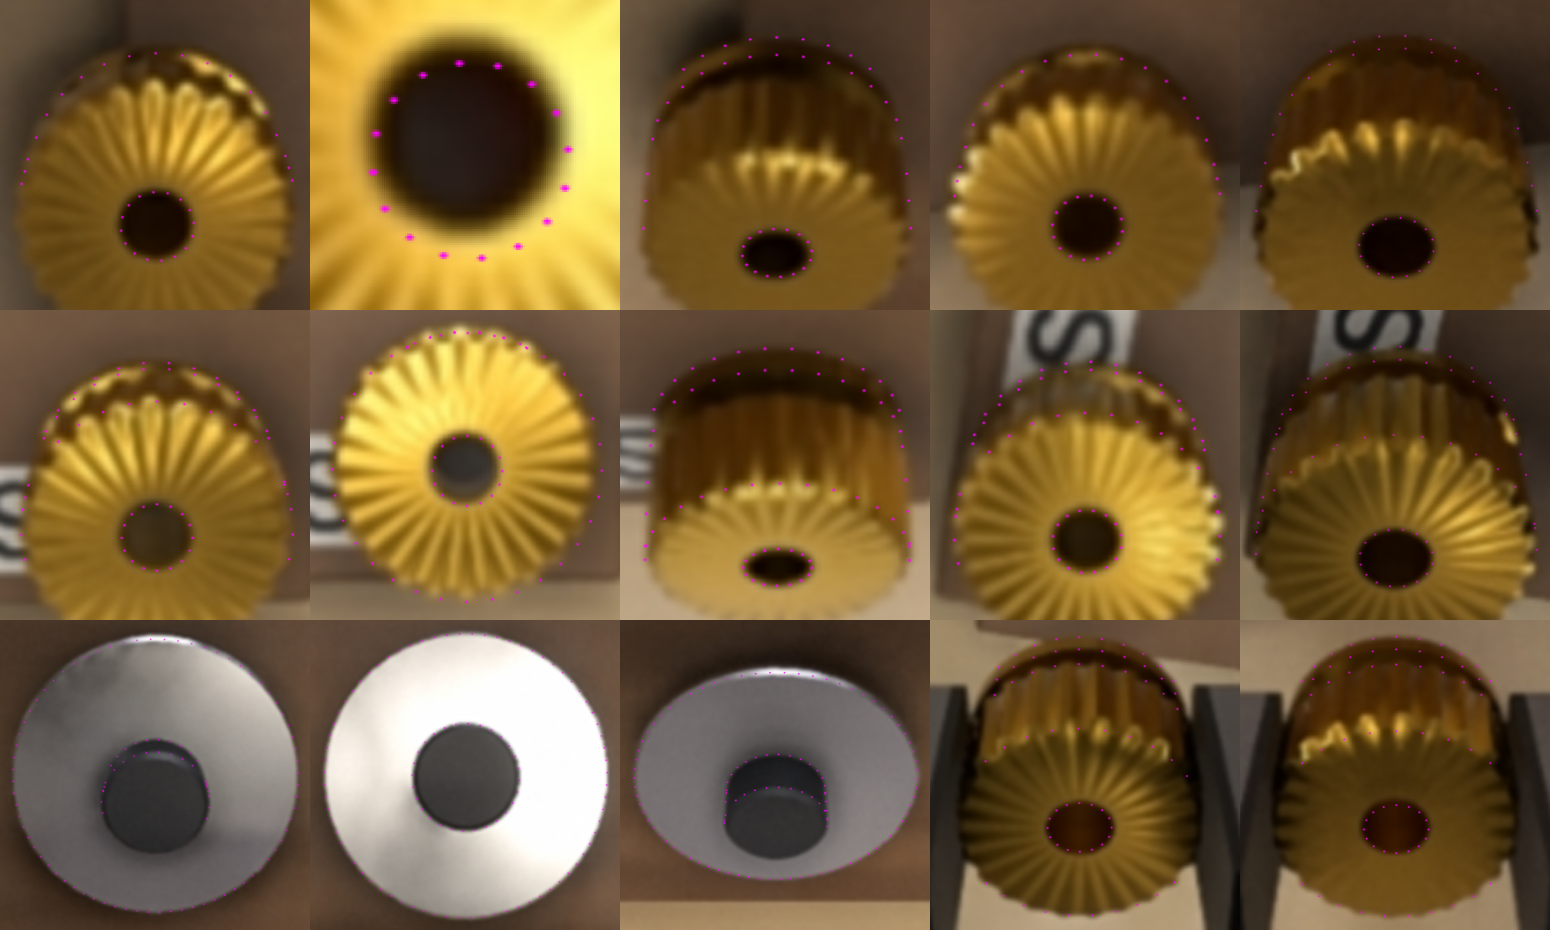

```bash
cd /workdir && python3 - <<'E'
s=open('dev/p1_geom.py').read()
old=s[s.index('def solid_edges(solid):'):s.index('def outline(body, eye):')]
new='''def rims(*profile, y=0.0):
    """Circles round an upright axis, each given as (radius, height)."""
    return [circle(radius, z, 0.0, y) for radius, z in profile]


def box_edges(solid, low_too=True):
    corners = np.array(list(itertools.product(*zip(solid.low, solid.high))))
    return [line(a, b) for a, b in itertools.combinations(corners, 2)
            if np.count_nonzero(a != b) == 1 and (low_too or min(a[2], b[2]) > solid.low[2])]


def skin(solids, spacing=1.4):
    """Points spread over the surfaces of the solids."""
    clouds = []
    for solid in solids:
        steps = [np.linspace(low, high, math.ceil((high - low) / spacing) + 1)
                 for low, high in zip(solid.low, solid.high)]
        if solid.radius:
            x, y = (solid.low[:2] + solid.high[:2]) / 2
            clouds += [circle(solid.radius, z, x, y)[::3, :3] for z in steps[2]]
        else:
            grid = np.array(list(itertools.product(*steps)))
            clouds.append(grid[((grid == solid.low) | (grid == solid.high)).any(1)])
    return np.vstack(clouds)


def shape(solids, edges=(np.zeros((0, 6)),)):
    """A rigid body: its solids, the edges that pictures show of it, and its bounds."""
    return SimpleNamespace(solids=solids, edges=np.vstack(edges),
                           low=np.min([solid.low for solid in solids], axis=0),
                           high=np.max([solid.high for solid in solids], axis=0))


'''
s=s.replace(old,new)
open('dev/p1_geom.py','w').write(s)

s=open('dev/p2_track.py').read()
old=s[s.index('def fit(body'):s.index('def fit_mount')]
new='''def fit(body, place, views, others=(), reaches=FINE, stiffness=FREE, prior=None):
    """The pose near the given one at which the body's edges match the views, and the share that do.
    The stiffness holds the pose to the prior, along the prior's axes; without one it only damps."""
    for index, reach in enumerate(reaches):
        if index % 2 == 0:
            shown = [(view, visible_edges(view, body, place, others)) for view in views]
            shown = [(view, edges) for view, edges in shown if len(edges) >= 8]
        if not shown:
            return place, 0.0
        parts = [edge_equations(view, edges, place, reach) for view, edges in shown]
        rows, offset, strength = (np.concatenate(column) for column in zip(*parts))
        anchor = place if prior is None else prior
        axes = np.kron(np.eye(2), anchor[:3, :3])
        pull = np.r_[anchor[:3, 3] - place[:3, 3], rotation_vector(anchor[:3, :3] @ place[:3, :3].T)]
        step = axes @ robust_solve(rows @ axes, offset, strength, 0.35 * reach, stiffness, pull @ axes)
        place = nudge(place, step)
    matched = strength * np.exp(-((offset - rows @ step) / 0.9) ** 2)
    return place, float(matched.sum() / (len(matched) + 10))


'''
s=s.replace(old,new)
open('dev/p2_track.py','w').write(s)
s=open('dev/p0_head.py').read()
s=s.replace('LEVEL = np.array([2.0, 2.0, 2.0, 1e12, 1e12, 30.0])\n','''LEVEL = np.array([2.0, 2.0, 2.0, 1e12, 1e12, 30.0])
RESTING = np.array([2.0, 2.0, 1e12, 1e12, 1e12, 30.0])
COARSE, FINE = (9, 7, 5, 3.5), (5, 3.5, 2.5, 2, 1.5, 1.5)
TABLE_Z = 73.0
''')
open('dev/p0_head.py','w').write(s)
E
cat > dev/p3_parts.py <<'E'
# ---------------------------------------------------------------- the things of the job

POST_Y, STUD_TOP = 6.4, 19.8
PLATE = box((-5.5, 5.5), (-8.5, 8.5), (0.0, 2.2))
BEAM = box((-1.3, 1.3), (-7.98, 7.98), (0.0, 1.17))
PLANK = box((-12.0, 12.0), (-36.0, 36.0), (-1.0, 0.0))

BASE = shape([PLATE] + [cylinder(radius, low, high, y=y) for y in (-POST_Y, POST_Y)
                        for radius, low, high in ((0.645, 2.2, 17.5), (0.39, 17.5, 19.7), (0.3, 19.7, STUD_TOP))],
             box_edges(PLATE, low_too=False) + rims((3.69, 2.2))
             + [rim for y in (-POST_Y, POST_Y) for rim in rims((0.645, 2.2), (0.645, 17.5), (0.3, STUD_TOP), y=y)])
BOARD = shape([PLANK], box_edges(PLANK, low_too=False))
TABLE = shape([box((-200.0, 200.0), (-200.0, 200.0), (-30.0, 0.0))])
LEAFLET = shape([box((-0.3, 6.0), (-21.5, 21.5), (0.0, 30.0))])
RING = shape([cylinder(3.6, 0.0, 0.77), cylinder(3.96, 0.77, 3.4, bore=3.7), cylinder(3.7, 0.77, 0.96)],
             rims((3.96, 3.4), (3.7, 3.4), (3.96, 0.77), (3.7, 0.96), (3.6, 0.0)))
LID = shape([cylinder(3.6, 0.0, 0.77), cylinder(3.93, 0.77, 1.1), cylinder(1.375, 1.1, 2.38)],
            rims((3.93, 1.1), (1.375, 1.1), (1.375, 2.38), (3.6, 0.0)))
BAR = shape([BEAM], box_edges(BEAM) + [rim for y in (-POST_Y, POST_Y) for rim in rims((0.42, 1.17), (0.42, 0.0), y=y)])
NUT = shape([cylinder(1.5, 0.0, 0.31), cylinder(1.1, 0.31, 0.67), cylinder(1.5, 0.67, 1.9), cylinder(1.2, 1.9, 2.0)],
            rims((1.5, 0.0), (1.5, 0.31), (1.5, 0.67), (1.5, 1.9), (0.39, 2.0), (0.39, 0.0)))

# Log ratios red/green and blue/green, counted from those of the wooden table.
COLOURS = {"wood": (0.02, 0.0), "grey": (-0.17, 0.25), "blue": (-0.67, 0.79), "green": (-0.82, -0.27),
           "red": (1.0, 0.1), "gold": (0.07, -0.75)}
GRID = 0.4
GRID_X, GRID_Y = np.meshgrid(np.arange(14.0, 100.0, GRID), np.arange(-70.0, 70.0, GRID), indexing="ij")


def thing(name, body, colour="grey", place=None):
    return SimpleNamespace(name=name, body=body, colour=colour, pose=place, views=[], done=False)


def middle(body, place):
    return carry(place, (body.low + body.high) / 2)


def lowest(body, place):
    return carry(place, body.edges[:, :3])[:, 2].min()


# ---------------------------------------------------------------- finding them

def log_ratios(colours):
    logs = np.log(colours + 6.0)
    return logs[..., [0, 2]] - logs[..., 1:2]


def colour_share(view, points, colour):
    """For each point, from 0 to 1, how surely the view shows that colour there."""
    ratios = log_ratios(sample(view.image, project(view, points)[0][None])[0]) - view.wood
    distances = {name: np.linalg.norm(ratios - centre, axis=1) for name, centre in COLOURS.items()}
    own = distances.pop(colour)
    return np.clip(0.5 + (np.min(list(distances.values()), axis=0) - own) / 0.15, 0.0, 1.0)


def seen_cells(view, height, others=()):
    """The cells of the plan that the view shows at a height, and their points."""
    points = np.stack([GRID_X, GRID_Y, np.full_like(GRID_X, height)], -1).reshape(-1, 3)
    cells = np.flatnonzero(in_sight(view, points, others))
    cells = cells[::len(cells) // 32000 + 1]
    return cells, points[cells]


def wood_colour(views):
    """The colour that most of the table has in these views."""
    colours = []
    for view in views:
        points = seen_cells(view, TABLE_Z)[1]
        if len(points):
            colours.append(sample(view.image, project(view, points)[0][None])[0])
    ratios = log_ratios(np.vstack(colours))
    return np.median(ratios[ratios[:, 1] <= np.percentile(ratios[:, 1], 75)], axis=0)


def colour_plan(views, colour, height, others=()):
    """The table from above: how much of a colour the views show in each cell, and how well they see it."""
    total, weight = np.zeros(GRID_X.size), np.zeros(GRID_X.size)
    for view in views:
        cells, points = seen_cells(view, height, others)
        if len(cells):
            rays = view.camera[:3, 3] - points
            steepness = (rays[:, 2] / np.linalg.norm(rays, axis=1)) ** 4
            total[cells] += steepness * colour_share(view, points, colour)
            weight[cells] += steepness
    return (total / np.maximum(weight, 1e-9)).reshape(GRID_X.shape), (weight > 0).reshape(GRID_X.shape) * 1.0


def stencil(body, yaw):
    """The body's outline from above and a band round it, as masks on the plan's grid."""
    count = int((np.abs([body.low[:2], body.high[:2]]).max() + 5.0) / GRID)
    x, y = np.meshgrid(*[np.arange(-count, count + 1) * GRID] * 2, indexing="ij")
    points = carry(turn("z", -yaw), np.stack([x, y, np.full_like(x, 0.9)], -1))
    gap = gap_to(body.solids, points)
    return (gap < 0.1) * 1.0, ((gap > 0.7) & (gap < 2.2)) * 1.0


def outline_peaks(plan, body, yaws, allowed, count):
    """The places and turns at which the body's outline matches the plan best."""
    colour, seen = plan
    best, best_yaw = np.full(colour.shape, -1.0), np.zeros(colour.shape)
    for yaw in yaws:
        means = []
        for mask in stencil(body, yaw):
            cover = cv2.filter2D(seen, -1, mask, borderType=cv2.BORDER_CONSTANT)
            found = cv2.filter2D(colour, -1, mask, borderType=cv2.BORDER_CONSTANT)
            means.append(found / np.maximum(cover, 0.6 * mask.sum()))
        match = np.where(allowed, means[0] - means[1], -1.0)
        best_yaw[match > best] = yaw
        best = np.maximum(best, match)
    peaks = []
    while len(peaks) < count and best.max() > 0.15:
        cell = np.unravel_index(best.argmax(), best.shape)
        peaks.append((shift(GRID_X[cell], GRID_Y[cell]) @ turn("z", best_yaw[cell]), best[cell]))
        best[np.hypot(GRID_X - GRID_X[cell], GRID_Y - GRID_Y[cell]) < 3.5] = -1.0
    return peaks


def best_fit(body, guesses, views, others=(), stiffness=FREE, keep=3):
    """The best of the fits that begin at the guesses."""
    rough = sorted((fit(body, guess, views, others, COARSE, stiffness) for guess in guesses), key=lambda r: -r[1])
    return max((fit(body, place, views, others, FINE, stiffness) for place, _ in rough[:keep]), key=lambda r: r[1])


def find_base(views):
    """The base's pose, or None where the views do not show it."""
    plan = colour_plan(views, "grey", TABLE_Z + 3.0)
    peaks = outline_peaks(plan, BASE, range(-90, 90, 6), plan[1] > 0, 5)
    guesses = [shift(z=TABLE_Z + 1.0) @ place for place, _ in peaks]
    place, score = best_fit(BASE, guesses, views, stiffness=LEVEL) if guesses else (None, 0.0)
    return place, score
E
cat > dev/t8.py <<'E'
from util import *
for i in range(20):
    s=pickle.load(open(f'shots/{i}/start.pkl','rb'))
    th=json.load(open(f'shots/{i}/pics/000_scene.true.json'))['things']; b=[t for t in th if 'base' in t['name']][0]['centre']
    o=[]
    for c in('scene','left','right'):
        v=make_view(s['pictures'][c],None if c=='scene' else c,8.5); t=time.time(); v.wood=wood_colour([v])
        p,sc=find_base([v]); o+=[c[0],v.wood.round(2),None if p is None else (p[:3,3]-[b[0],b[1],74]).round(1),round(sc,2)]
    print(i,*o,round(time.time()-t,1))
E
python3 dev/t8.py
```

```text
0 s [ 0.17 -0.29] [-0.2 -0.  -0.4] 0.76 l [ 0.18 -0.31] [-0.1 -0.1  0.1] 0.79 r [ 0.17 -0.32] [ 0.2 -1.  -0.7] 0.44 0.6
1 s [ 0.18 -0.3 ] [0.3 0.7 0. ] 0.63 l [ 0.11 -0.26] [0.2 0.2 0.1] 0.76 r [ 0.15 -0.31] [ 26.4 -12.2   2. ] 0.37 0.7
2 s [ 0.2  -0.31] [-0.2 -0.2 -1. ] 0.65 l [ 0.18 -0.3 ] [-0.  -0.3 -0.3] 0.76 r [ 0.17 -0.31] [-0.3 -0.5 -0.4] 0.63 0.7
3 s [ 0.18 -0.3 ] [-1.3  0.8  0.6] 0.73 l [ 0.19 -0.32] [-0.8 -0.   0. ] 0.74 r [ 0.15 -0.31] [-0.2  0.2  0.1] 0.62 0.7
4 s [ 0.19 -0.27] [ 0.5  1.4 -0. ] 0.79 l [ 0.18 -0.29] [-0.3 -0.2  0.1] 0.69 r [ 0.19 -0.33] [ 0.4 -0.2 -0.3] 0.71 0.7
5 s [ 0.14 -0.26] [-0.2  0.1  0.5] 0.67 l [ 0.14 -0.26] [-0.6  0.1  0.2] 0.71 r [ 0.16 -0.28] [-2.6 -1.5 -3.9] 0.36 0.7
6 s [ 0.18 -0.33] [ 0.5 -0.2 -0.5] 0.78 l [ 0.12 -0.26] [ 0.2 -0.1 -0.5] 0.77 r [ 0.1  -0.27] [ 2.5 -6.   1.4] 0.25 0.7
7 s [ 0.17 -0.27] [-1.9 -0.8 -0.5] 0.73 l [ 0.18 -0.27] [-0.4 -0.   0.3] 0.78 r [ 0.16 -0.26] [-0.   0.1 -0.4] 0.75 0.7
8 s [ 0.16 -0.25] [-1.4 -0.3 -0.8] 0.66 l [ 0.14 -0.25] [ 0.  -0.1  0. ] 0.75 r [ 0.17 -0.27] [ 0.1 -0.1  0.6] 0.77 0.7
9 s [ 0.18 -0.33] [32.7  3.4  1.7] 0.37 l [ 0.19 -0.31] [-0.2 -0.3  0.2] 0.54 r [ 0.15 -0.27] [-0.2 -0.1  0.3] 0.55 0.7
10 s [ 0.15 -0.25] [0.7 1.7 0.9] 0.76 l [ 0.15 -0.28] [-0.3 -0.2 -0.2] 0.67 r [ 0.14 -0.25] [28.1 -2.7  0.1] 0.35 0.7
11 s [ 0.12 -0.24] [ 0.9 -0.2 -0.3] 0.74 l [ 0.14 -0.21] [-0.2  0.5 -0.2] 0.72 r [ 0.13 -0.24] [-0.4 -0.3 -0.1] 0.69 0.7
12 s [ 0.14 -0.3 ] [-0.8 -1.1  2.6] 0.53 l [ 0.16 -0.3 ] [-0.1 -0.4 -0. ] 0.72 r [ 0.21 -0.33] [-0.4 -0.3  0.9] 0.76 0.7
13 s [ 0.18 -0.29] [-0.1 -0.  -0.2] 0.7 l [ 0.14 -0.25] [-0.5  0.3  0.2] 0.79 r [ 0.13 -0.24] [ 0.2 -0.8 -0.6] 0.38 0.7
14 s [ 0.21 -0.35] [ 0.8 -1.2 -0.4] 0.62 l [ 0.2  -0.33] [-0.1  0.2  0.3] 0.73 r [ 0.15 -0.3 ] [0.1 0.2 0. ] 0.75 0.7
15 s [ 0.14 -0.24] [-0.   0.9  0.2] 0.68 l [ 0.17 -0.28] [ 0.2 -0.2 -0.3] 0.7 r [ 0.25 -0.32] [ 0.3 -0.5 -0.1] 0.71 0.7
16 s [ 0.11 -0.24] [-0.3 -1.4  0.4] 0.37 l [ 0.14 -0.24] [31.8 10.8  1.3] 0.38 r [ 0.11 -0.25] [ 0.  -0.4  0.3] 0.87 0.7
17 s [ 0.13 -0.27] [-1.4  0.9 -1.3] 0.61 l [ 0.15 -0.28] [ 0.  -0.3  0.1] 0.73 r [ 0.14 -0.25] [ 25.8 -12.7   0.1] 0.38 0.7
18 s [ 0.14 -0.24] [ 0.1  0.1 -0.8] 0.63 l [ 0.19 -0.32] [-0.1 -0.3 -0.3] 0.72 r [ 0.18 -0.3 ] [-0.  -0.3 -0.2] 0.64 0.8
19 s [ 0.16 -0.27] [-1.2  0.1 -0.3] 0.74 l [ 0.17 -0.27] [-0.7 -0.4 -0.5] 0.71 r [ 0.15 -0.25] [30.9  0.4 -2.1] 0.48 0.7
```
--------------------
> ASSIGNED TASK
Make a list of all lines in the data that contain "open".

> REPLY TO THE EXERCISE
s=open('dev/p1_geom.py').read()
open('dev/p1_geom.py','w').write(s)
s=open('dev/p2_track.py').read()
open('dev/p2_track.py','w').write(s)
s=open('dev/p0_head.py').read()
open('dev/p0_head.py','w').write(s)
    s=pickle.load(open(f'shots/{i}/start.pkl','rb'))
    th=json.load(open(f'shots/{i}/pics/000_scene.true.json'))['things']; b=[t for t in th if 'base' in t['name']][0]['centre']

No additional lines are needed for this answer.